Murray knows her way into the heart of a simple but effective pop structure: It is in the angry interpersonal love/hate Misread ("I hate the way you talk about yourself when you are feeling down/talk about me to your friends/hide the things you realy want to say") which comes on like classic girl group pop from the early Sixties with just enough guitar grit of the Jesus and Mary Chain (also girl group fans).
It's there again on Little Uneasy where she delivers
a classically constructed pop song with a melodic line which rises to carry the
listener and the taut guitars which drive it; again on Shoulders which is gentle song of love,
acceptance and her own self-doubt (“I’m trying not to try so hard for you”) and directed
towards a sleeping lover -- now that’s maturity -- which is supported a lovely
organ line, a pulsing bass and guitar part and . . .
So much
more.
As a debut
this is a rare album of innocence and maturity, delicacy and thrash (the
roof-raising Friends) all held together by a sure sense of The Song as being
central to everything.
If there’s
a criticism here it’s that sometimes in these excellent songs Murray’s voice
is too far back in the mix so that the character of it and her personality doesn’t
come through enough (check In My Room by way of example).
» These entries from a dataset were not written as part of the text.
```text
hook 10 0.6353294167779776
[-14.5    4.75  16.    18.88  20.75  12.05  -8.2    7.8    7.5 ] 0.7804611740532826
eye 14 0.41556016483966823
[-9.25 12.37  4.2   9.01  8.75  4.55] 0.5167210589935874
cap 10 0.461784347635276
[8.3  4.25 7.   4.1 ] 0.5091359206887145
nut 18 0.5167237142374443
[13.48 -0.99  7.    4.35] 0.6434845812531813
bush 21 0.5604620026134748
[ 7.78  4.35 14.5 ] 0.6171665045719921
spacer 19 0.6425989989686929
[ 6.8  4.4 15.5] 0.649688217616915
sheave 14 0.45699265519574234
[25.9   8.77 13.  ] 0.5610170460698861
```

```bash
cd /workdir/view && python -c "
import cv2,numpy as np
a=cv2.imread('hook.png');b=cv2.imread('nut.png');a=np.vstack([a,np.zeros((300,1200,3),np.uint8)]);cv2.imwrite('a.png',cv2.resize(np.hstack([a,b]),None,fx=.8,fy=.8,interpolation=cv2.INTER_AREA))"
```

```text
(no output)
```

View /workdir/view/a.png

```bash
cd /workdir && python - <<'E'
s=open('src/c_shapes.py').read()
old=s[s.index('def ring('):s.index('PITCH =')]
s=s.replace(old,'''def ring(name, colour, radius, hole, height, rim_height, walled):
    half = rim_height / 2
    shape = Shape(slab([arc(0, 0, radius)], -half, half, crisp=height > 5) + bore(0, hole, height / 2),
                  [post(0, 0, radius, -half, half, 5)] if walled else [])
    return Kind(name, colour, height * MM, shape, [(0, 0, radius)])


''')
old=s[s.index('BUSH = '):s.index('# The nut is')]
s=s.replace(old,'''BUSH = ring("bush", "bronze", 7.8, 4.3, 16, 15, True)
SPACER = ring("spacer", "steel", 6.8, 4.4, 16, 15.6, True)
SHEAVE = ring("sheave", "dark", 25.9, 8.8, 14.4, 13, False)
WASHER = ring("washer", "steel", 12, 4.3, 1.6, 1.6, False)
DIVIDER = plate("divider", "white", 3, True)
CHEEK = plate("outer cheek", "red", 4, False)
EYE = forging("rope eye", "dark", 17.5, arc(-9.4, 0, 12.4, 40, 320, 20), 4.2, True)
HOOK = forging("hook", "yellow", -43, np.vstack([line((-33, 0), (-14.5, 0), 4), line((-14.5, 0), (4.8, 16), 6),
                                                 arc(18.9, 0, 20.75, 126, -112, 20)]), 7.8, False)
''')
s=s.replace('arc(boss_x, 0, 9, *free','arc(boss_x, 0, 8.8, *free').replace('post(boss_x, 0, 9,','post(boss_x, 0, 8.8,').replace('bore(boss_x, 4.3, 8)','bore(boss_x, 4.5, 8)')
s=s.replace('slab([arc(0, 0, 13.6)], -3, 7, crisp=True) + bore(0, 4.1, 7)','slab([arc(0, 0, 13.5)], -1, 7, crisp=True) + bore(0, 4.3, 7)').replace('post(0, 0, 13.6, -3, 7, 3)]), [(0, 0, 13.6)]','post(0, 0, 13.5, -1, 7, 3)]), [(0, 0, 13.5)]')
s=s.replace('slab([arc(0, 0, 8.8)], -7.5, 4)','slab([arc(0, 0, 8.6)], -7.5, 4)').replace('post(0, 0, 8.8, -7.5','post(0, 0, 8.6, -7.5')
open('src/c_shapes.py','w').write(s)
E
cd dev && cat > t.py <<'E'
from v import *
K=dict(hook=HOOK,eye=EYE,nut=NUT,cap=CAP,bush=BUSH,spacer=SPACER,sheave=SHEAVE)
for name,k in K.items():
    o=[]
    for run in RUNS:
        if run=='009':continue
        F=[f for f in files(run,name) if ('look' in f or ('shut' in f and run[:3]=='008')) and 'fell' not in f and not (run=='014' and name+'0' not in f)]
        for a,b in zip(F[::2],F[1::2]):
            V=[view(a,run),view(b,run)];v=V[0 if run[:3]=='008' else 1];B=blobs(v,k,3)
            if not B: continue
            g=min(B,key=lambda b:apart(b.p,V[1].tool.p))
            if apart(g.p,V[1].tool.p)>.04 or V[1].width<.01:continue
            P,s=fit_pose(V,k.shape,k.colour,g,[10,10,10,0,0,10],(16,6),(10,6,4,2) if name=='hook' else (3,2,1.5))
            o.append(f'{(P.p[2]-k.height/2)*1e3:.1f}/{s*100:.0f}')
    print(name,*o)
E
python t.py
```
But then again, the closer Bedroom Talks –which opens and closes with the sound of crickets establishing an immediate and unashamedly suburban intimacy -- is the better for her sounding like she is just a bit distance down the hall.
Take a listen to the intelligence behind all this -- musical and lyrical in the heartfelt and rowdy Friends -- and be ready for her.
Morningside
announces the arrival of a singer and songwriter who has shot to front of a
very crowded field . . . and she sounds like she is not just ready but
has "far to go".
Highly recommended.
Declaration: I met Amelia Murray some years ago when she was a student in one of my music history courses and she has been a guest speaker in a couple of my music industry studies papers about her career this far.
She also now lives in the same suburb as we do. None of that has, I believe, coloured this review.